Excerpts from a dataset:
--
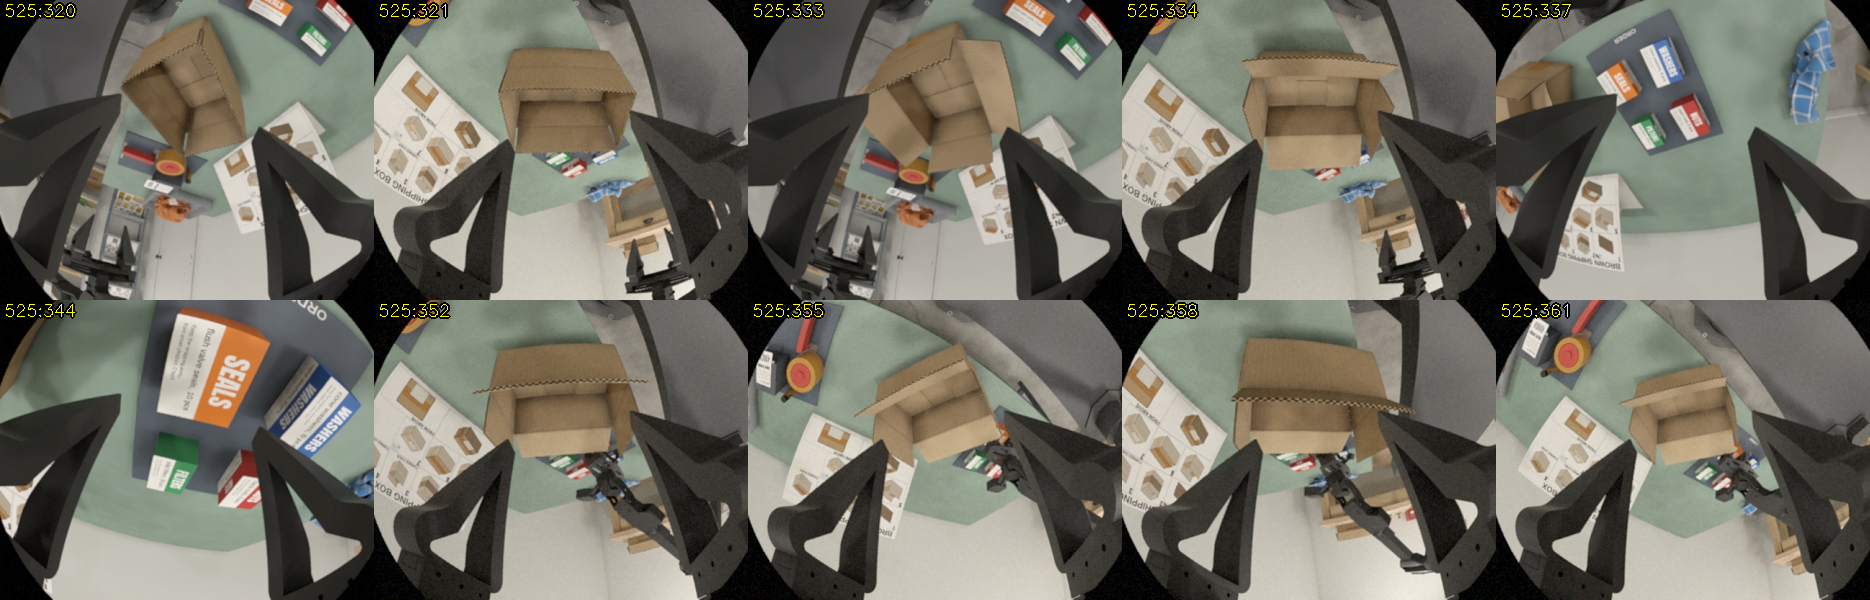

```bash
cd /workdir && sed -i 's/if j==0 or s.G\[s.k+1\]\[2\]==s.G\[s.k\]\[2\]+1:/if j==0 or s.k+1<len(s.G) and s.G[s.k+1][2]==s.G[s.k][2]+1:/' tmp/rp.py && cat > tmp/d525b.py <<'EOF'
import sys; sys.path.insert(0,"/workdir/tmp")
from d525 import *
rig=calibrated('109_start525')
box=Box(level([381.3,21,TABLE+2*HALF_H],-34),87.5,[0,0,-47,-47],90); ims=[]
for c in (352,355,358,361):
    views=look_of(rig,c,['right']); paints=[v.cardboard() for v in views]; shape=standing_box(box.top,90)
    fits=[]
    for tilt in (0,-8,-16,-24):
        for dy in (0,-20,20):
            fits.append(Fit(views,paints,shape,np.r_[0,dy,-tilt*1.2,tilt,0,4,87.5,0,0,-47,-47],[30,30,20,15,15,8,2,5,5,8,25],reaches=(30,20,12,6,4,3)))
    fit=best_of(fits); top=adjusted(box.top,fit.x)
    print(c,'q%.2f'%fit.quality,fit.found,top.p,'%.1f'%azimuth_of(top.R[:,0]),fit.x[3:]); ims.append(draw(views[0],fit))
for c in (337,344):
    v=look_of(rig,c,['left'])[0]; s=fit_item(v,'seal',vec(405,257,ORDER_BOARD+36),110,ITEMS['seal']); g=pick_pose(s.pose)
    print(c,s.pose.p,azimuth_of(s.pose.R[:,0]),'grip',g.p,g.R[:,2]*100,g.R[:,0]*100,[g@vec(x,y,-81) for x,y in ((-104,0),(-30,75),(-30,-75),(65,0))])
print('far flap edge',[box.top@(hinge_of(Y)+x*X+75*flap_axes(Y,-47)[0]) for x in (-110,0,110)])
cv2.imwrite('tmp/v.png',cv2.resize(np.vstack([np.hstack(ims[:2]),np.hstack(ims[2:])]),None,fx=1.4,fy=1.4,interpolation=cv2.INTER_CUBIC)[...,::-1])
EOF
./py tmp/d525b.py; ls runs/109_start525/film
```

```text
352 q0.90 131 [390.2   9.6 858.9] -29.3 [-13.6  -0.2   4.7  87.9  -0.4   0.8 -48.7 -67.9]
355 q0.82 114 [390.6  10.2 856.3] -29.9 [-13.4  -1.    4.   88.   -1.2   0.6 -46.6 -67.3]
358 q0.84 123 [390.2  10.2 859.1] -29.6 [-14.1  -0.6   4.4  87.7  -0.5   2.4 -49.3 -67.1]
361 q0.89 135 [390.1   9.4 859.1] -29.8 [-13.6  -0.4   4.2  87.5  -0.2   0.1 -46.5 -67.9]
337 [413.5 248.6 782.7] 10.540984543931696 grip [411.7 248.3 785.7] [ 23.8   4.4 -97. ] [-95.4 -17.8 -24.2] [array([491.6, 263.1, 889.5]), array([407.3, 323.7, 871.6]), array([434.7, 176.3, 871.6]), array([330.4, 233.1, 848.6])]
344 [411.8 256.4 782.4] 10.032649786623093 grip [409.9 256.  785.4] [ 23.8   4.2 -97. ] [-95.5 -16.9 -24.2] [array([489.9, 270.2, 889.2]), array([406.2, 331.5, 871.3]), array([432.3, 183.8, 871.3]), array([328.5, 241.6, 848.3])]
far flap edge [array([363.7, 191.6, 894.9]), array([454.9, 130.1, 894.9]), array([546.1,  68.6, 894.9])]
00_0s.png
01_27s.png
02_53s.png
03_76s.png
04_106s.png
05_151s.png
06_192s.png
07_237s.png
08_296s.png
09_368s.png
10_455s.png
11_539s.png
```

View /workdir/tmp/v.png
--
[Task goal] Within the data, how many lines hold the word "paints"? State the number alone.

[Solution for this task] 2